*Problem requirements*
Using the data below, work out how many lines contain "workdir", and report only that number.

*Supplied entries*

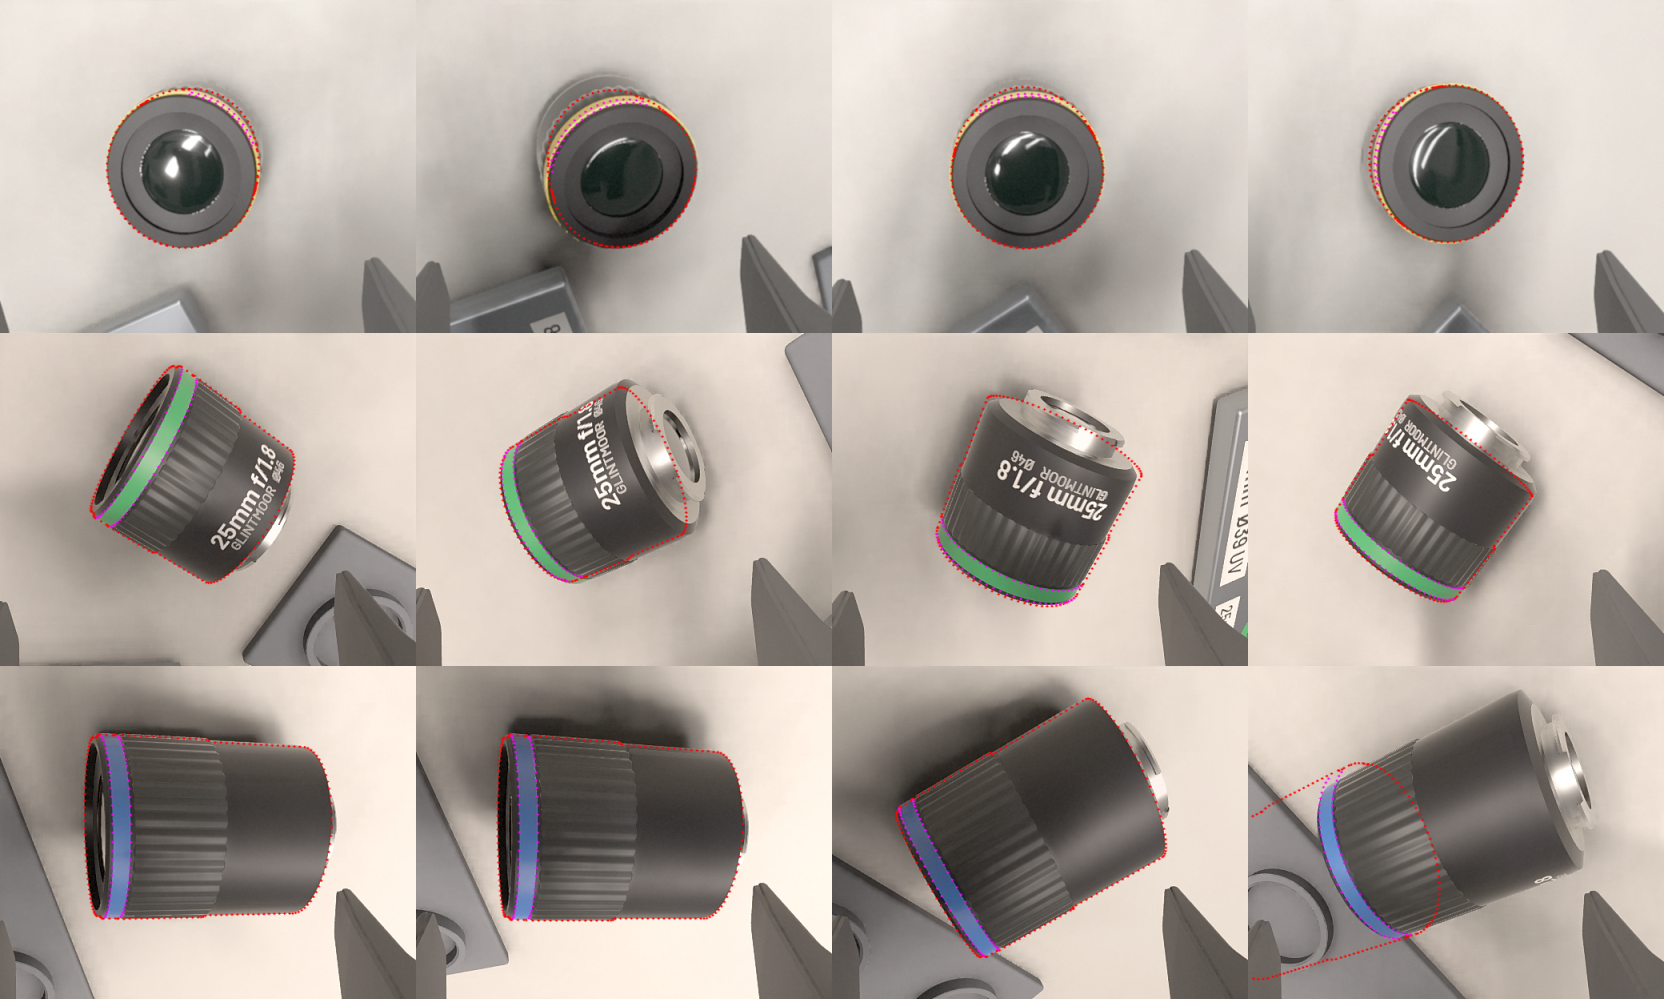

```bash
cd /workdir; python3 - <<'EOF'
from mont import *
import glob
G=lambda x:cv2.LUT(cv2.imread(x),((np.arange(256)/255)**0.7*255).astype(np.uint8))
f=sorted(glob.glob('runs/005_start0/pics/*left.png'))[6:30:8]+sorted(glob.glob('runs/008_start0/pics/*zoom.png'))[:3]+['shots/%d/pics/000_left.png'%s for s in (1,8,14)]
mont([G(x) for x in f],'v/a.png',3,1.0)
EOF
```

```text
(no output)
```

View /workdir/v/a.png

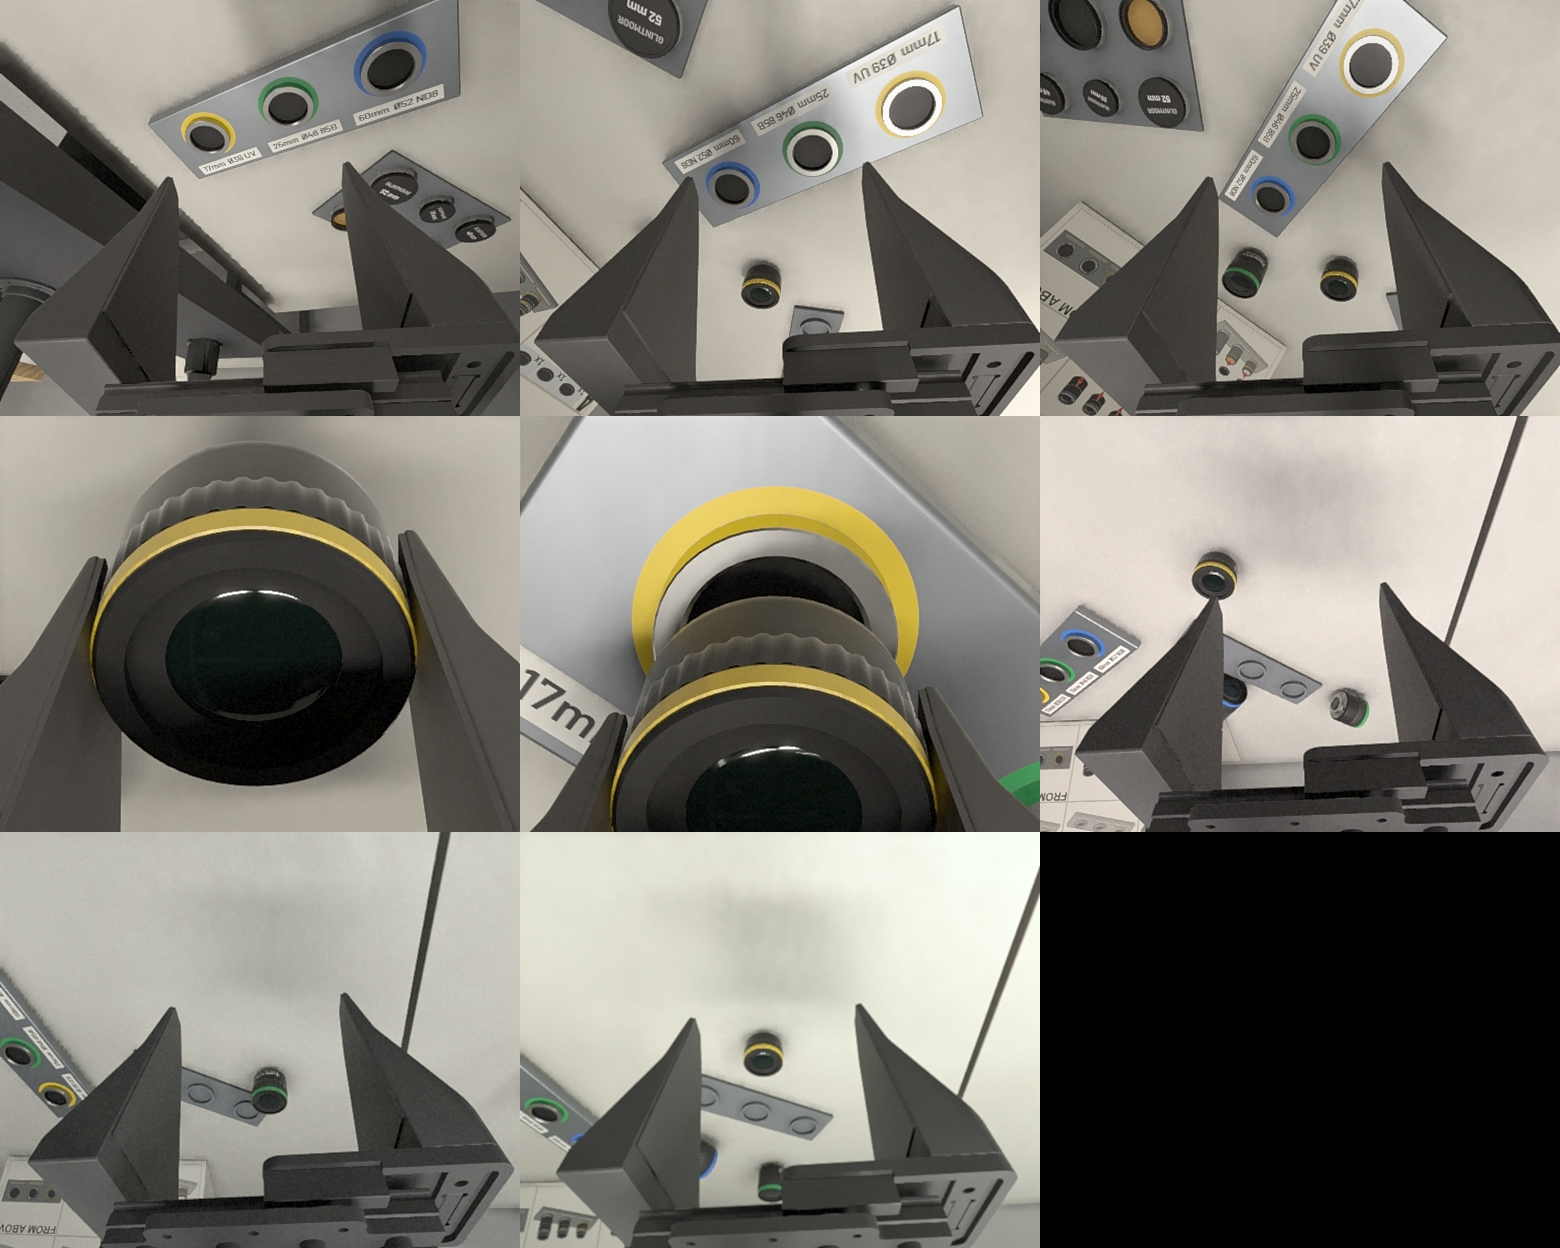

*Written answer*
2